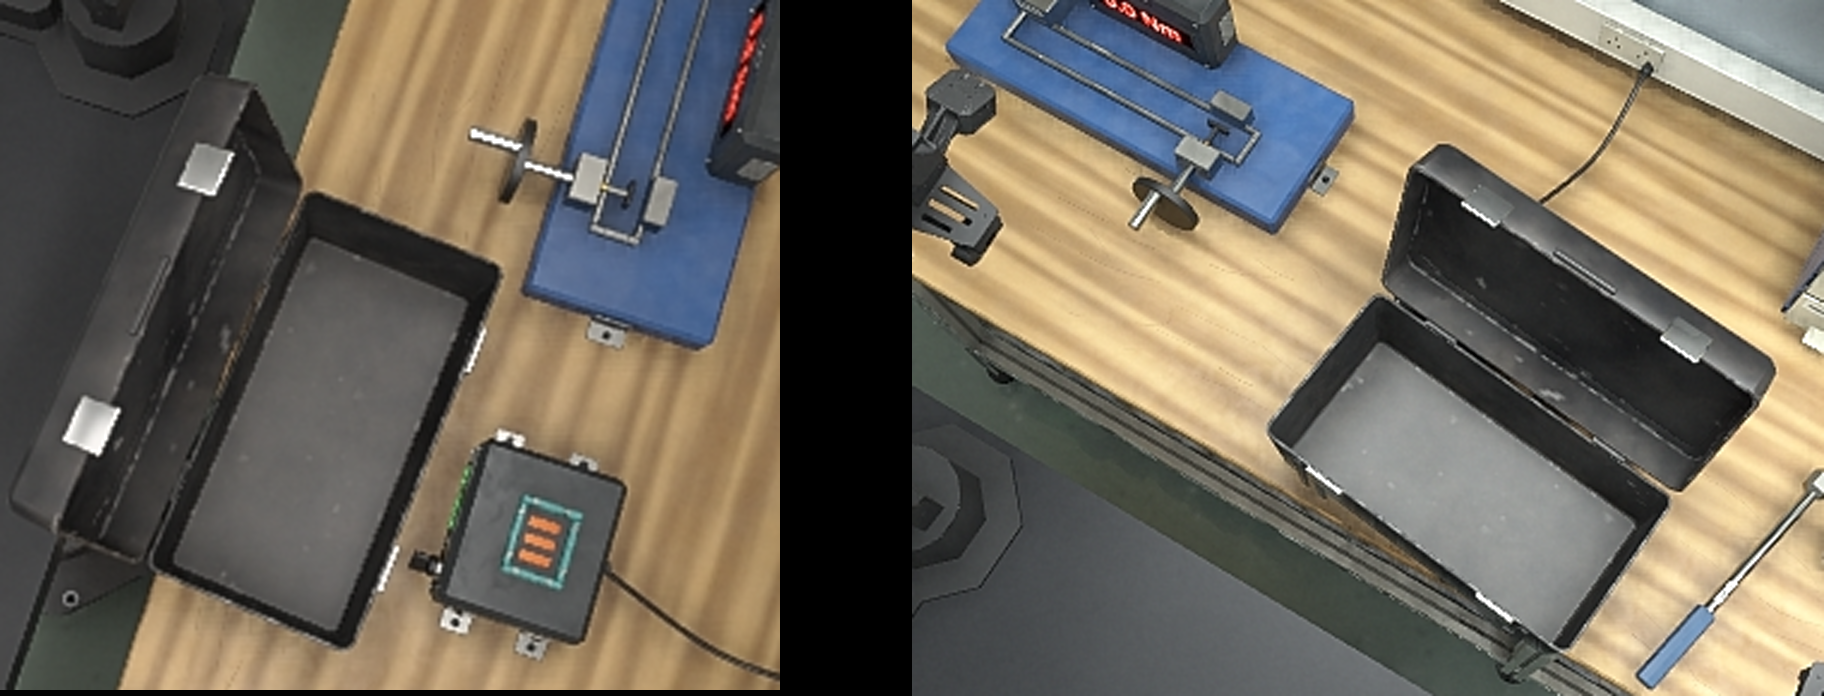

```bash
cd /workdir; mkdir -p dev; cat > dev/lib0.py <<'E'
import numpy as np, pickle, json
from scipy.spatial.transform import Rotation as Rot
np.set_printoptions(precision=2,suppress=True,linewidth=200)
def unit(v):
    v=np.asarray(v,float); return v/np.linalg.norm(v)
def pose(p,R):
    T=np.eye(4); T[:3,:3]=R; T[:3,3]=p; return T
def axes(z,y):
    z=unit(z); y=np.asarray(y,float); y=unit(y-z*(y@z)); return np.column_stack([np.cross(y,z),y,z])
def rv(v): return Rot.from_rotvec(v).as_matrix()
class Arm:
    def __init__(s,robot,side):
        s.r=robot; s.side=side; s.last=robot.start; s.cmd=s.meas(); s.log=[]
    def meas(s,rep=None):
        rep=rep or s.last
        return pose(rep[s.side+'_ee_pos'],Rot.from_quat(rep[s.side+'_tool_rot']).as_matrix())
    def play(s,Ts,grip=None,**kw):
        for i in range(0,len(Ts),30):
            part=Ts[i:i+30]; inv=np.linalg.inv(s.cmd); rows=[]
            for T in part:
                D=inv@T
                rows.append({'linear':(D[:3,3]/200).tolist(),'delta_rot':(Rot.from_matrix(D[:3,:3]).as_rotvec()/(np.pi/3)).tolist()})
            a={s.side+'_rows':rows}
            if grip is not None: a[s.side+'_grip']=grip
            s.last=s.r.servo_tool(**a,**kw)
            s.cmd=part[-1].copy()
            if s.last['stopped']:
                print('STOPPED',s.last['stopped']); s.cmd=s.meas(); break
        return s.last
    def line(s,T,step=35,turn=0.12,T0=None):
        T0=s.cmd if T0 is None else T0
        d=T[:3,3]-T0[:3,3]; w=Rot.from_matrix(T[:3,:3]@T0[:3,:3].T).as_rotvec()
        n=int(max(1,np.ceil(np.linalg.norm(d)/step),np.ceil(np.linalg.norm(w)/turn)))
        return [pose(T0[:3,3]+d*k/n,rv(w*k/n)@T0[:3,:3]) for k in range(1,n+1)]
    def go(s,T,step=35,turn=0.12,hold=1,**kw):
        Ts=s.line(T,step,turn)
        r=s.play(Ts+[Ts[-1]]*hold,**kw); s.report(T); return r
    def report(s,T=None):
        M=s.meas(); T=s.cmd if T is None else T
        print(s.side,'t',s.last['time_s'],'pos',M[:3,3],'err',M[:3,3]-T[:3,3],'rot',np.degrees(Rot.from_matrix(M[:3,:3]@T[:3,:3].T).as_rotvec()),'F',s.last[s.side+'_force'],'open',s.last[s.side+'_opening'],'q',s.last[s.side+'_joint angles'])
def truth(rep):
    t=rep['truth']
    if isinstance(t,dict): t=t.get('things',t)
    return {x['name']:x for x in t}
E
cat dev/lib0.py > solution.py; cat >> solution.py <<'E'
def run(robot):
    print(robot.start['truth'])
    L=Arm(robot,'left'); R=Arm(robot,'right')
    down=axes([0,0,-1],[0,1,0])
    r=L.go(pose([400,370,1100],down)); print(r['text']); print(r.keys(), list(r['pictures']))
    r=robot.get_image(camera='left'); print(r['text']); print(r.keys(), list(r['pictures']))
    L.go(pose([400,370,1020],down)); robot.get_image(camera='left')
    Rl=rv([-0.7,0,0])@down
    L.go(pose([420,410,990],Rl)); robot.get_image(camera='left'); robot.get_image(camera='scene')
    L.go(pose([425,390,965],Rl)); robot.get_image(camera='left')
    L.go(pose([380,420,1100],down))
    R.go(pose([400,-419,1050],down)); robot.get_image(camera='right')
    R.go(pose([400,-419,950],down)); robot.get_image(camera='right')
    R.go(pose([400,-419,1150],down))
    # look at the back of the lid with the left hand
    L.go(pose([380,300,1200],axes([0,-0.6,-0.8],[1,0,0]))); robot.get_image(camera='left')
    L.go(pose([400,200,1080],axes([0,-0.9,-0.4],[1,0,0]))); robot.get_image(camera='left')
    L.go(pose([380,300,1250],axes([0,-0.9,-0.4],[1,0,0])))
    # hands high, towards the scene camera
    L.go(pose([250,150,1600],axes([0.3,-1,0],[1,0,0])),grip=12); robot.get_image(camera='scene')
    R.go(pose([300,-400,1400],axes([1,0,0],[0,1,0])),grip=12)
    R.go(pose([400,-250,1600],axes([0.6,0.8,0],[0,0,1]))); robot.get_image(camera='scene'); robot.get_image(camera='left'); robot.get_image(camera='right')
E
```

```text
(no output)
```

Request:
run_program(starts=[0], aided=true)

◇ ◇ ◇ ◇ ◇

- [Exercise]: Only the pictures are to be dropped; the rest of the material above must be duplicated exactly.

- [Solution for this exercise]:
```bash
cd /workdir; mkdir -p dev; cat > dev/lib0.py <<'E'
import numpy as np, pickle, json
from scipy.spatial.transform import Rotation as Rot
np.set_printoptions(precision=2,suppress=True,linewidth=200)
def unit(v):
    v=np.asarray(v,float); return v/np.linalg.norm(v)
def pose(p,R):
    T=np.eye(4); T[:3,:3]=R; T[:3,3]=p; return T
def axes(z,y):
    z=unit(z); y=np.asarray(y,float); y=unit(y-z*(y@z)); return np.column_stack([np.cross(y,z),y,z])
def rv(v): return Rot.from_rotvec(v).as_matrix()
class Arm:
    def __init__(s,robot,side):
        s.r=robot; s.side=side; s.last=robot.start; s.cmd=s.meas(); s.log=[]
    def meas(s,rep=None):
        rep=rep or s.last
        return pose(rep[s.side+'_ee_pos'],Rot.from_quat(rep[s.side+'_tool_rot']).as_matrix())
    def play(s,Ts,grip=None,**kw):
        for i in range(0,len(Ts),30):
            part=Ts[i:i+30]; inv=np.linalg.inv(s.cmd); rows=[]
            for T in part:
                D=inv@T
                rows.append({'linear':(D[:3,3]/200).tolist(),'delta_rot':(Rot.from_matrix(D[:3,:3]).as_rotvec()/(np.pi/3)).tolist()})
            a={s.side+'_rows':rows}
            if grip is not None: a[s.side+'_grip']=grip
            s.last=s.r.servo_tool(**a,**kw)
            s.cmd=part[-1].copy()
            if s.last['stopped']:
                print('STOPPED',s.last['stopped']); s.cmd=s.meas(); break
        return s.last
    def line(s,T,step=35,turn=0.12,T0=None):
        T0=s.cmd if T0 is None else T0
        d=T[:3,3]-T0[:3,3]; w=Rot.from_matrix(T[:3,:3]@T0[:3,:3].T).as_rotvec()
        n=int(max(1,np.ceil(np.linalg.norm(d)/step),np.ceil(np.linalg.norm(w)/turn)))
        return [pose(T0[:3,3]+d*k/n,rv(w*k/n)@T0[:3,:3]) for k in range(1,n+1)]
    def go(s,T,step=35,turn=0.12,hold=1,**kw):
        Ts=s.line(T,step,turn)
        r=s.play(Ts+[Ts[-1]]*hold,**kw); s.report(T); return r
    def report(s,T=None):
        M=s.meas(); T=s.cmd if T is None else T
        print(s.side,'t',s.last['time_s'],'pos',M[:3,3],'err',M[:3,3]-T[:3,3],'rot',np.degrees(Rot.from_matrix(M[:3,:3]@T[:3,:3].T).as_rotvec()),'F',s.last[s.side+'_force'],'open',s.last[s.side+'_opening'],'q',s.last[s.side+'_joint angles'])
def truth(rep):
    t=rep['truth']
    if isinstance(t,dict): t=t.get('things',t)
    return {x['name']:x for x in t}
E
cat dev/lib0.py > solution.py; cat >> solution.py <<'E'
def run(robot):
    print(robot.start['truth'])
    L=Arm(robot,'left'); R=Arm(robot,'right')
    down=axes([0,0,-1],[0,1,0])
    r=L.go(pose([400,370,1100],down)); print(r['text']); print(r.keys(), list(r['pictures']))
    r=robot.get_image(camera='left'); print(r['text']); print(r.keys(), list(r['pictures']))
    L.go(pose([400,370,1020],down)); robot.get_image(camera='left')
    Rl=rv([-0.7,0,0])@down
    L.go(pose([420,410,990],Rl)); robot.get_image(camera='left'); robot.get_image(camera='scene')
    L.go(pose([425,390,965],Rl)); robot.get_image(camera='left')
    L.go(pose([380,420,1100],down))
    R.go(pose([400,-419,1050],down)); robot.get_image(camera='right')
    R.go(pose([400,-419,950],down)); robot.get_image(camera='right')
    R.go(pose([400,-419,1150],down))
    # look at the back of the lid with the left hand
    L.go(pose([380,300,1200],axes([0,-0.6,-0.8],[1,0,0]))); robot.get_image(camera='left')
    L.go(pose([400,200,1080],axes([0,-0.9,-0.4],[1,0,0]))); robot.get_image(camera='left')
    L.go(pose([380,300,1250],axes([0,-0.9,-0.4],[1,0,0])))
    # hands high, towards the scene camera
    L.go(pose([250,150,1600],axes([0.3,-1,0],[1,0,0])),grip=12); robot.get_image(camera='scene')
    R.go(pose([300,-400,1400],axes([1,0,0],[0,1,0])),grip=12)
    R.go(pose([400,-250,1600],axes([0.6,0.8,0],[0,0,1]))); robot.get_image(camera='scene'); robot.get_image(camera='left'); robot.get_image(camera='right')
E
```

```text
(no output)
```

Request:
run_program(starts=[0], aided=true)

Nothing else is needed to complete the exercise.